Von den Majors beäugt

■ Viel gepriesen, schlanker Umsatz: das Platten-Label Moll Von C. Gerlach

Ein flüchtiger Blick in die deutschen Charts genügt. Muzak-Tralala von Ace Of Base oder La Bouche regiert die Hitparaden, Scatman John und MC Meschugge & DJ Dement verkleben den Äther. Doch soll hier nicht das Fehlen guten Geschmacks beklagt werden, der sich nicht durchsetzen kann, weil die Massen zu blöd sind. Zumindest aber ist es schade, daß The Biz, die neue CD von The Sea And Cake, nicht auf Platz eins steht, knapp vor Ja König Ja und Saal 2.
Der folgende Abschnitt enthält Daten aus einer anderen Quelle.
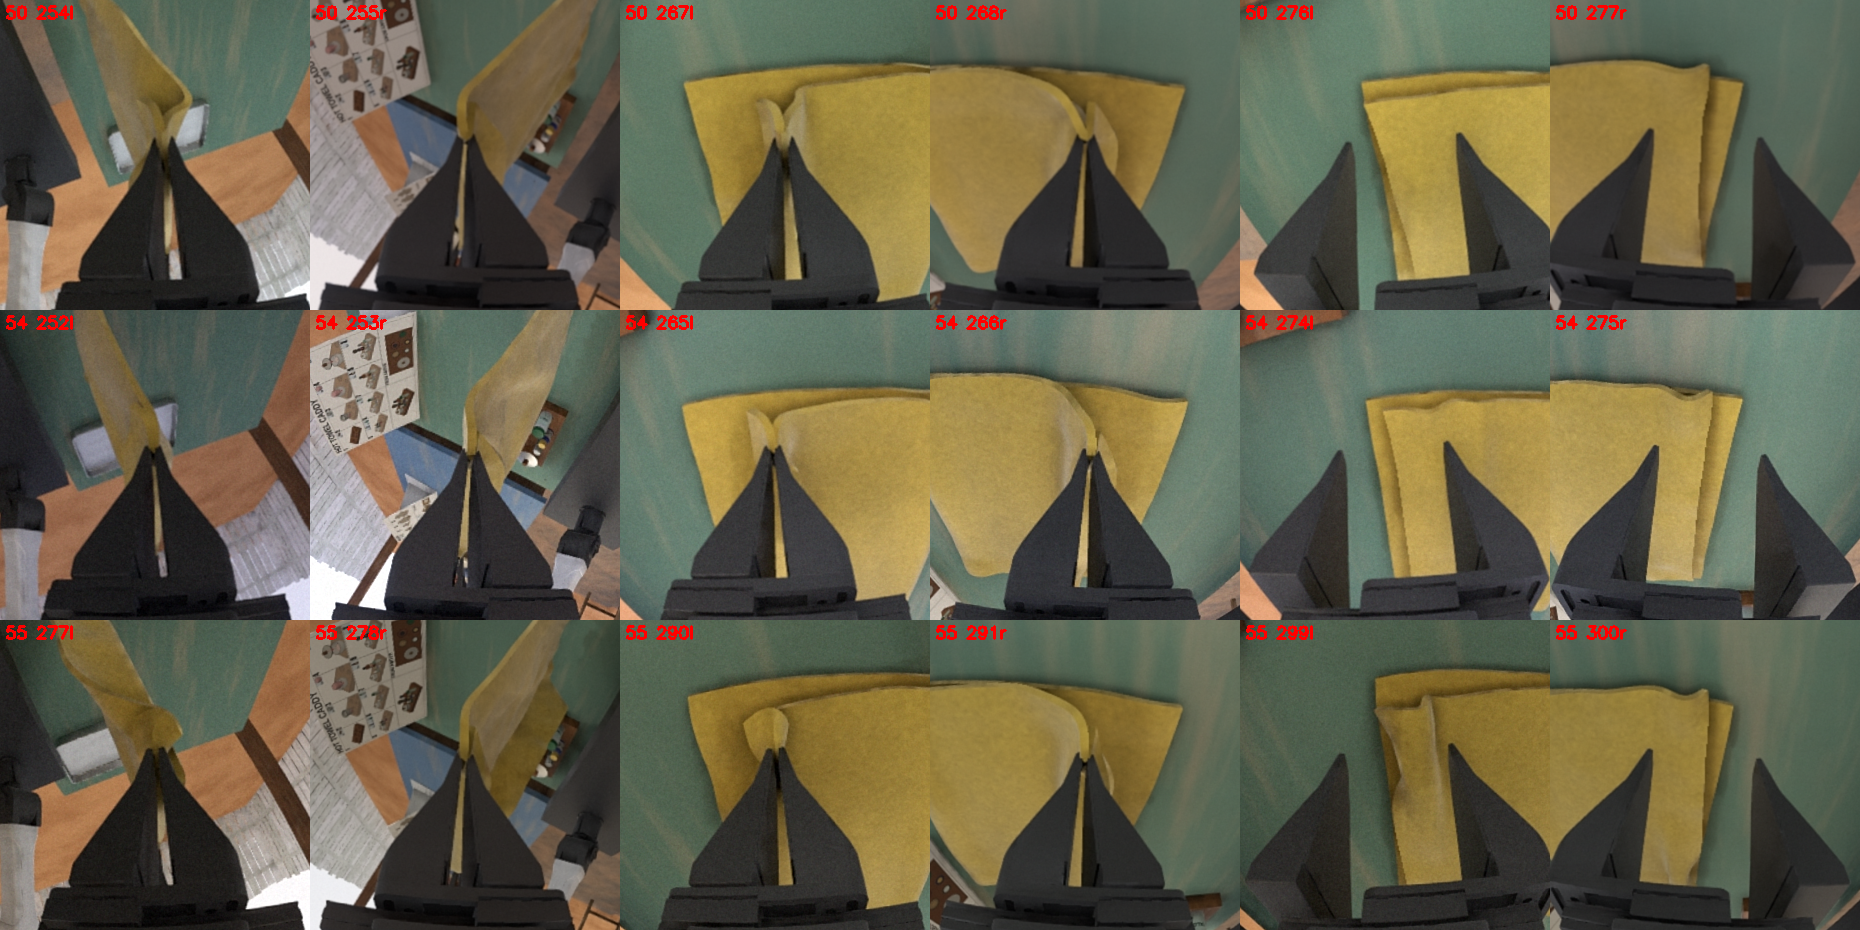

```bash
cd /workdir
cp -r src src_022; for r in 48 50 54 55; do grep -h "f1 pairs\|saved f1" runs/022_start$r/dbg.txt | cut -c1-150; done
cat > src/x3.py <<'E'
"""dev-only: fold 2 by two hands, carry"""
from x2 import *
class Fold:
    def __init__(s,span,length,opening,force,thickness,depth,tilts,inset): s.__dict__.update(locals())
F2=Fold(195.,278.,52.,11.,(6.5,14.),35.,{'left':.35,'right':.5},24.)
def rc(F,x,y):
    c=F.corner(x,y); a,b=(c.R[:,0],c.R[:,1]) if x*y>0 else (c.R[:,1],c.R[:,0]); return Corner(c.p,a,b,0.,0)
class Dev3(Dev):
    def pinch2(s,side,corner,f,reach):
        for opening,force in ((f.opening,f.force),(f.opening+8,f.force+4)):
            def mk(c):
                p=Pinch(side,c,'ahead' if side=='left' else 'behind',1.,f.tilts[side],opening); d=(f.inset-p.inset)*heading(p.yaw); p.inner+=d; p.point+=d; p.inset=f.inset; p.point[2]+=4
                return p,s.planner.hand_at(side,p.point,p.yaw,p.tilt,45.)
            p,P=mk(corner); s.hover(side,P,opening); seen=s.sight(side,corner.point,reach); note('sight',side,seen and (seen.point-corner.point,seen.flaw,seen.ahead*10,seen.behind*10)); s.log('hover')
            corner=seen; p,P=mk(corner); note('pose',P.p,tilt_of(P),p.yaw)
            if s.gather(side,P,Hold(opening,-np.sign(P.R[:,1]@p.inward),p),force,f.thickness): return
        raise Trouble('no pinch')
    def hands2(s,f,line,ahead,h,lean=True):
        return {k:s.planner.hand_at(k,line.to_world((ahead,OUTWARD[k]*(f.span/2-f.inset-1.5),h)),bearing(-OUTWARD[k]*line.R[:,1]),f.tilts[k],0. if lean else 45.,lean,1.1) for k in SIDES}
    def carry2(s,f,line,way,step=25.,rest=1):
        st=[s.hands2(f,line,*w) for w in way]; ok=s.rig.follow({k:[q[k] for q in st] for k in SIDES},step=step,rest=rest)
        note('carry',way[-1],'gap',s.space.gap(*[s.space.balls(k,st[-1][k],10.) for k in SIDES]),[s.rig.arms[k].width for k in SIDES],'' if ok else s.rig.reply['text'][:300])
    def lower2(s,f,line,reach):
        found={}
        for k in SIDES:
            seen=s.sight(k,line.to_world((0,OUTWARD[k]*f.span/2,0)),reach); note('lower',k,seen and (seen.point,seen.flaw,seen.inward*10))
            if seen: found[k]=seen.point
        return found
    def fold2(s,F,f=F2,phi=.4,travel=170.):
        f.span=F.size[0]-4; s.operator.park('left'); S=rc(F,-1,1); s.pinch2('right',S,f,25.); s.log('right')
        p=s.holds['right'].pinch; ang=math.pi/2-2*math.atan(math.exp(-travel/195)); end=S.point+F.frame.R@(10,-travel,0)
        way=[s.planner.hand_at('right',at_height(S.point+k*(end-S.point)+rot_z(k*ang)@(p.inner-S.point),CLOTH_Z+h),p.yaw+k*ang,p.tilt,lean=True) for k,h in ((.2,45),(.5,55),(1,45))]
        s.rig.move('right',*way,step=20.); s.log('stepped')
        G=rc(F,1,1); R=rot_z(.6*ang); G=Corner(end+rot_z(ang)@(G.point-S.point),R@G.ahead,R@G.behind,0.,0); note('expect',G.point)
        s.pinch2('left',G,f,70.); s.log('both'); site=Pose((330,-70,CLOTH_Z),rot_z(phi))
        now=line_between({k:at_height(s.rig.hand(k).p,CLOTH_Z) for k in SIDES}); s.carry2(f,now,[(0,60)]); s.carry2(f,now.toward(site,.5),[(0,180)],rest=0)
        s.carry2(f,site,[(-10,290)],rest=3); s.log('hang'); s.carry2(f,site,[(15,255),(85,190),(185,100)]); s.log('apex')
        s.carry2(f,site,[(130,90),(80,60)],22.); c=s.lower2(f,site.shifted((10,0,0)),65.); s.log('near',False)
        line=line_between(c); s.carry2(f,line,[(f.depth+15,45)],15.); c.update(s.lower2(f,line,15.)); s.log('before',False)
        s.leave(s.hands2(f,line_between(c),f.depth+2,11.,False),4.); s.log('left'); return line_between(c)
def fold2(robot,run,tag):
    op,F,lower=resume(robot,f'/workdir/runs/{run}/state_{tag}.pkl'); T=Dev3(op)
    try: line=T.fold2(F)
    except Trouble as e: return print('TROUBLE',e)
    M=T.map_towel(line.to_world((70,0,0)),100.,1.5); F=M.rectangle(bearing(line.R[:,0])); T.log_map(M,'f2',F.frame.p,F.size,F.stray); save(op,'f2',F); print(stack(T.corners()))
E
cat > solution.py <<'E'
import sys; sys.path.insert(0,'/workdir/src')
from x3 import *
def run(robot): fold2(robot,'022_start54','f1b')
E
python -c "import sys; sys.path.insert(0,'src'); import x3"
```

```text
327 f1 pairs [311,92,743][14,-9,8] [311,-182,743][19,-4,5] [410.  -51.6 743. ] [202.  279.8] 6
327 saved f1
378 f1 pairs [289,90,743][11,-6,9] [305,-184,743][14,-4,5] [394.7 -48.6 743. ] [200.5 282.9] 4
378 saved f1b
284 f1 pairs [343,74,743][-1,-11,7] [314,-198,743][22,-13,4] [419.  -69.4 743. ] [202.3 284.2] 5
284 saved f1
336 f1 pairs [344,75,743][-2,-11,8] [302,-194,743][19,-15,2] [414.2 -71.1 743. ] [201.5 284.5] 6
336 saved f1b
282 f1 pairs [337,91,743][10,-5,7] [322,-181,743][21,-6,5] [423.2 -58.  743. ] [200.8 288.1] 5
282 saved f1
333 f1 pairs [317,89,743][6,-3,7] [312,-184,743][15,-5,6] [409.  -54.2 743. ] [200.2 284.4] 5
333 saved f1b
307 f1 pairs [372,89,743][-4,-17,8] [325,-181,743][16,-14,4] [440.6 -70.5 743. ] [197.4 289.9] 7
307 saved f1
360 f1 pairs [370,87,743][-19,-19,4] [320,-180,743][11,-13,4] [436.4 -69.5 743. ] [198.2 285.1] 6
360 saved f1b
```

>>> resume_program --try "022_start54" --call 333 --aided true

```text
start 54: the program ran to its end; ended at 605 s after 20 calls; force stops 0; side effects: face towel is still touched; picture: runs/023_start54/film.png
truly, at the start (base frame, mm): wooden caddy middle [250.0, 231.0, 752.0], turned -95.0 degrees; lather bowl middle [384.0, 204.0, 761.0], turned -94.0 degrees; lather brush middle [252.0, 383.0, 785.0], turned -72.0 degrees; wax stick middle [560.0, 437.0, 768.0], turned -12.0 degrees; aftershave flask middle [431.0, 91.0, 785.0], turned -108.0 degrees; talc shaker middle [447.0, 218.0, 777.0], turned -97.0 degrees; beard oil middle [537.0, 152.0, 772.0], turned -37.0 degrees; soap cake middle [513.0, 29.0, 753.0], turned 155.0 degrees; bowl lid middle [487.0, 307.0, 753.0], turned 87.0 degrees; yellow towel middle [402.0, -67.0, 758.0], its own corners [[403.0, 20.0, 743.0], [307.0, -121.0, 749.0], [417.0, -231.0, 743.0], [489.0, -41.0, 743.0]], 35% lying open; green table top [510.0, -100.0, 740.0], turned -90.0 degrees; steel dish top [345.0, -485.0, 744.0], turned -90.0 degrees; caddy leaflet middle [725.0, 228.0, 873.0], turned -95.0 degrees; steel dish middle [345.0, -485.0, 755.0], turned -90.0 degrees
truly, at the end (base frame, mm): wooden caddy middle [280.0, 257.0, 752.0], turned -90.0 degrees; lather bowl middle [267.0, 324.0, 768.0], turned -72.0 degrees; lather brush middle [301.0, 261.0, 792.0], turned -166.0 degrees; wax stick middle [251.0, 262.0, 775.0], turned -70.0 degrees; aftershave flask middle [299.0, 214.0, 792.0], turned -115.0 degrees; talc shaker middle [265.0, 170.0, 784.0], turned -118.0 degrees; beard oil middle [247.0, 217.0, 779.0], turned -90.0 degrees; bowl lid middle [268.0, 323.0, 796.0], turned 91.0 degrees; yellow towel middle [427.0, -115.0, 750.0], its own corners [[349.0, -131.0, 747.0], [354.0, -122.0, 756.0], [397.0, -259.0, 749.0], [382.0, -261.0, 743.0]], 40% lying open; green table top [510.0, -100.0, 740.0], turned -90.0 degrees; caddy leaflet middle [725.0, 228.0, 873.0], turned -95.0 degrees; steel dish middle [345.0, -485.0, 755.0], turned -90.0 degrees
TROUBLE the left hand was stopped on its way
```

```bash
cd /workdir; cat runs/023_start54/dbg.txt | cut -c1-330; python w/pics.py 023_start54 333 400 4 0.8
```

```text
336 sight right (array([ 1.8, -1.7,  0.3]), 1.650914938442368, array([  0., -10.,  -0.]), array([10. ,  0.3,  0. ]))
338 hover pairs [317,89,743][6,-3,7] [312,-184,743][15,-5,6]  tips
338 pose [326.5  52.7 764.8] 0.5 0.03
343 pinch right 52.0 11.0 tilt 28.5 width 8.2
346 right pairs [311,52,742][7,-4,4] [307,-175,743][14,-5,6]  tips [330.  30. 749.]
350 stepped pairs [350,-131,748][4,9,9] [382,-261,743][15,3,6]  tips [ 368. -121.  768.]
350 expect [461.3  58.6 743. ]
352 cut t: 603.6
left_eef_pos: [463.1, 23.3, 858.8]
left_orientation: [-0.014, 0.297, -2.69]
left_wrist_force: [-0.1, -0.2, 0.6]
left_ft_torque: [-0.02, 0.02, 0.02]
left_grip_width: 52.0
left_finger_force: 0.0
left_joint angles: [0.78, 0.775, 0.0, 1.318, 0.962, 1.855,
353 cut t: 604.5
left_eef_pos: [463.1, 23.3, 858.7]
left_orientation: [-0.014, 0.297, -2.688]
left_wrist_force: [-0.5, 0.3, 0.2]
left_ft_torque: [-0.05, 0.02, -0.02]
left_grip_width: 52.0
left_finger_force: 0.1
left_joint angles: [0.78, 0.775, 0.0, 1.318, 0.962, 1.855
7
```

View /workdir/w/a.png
Auch Jan Szlovak würden solche Plazierungen gefallen, denn der Hamburger hat Ja König Ja und Saal 2 in seinem Moll- Label unter Vertrag. Und dann könnte der Mann von Anfang 30 mal richtig Geld verdienen und nicht nur reichlich Kritikerlob einheimsen, wie z. B. von Spex und Rolling Stone. Doch kommerzieller Erfolg ist ohnehin nicht der Grund, warum der ausgebildete Jurist Platten veröffentlicht. Schließlich aber will Szlo- vak mit seinem halbprofessionellen Hobby, das er auch „irgendwie aus Idealismus“ betreibt, nicht andauernd Miese machen. „Plusminusnull würde schon reichen“, sagt Szlovak.

Moll („der Name hat keine inhaltliche Bedeutung“) hat Szlovak im Oktober 1993 zusammen mit dem Musik-Journalisten Detlef Diederichsen gegründet: „Ich wollte Sachen rausbringen, die mir selber gefallen oder die ich für gut halte.“ Seit kurzem betreibt Szlovak das Label allein. Die „alten Schulfreunde“ haben sich getrennt. Es sei keine leichte Entscheidung gewesen, sagt Szlovak. Doch am Ende habe man sich bei „künstlerischen Differenzen“ immer seltener einigen können.

Leichter wird–s im Alleingang keineswegs. Selbst gemeinsam mit dem etablierten Musikjournalisten Diederichsen und dessen guten Kontakten war das bisherige Schaffen – insgesamt 15 veröffentlichte Alben – kein Spaziergang. Szlo- vaks Lieblingsmusik Country-Folk hat sich ausrevivalt – insbesondere für Moll bedauernswert, war dies doch bisher ein wichtiges Standbein. Auf dem anderen, Pop-Musik aus Chicago, steht es sich ebenfalls nicht sehr bequem. Bands wie The Sea And Cake oder deren Ableger The Coctails bringen es vermutlich nie zu kommerzieller Blüte. Und allein auf den Erfolg der Flowerpornoes aus Duisburg zu setzen, die dank 4500 verkaufter Exemplare ihres jüngsten Albums Red nicht von Straßen das „größte Zugpferd“ für Moll sind, dürfte nicht genügen. Zu erfolgreich darf die Gruppe um den Sänger Tom G. Liwa auch nicht werden. Die Industrie ist wachsam.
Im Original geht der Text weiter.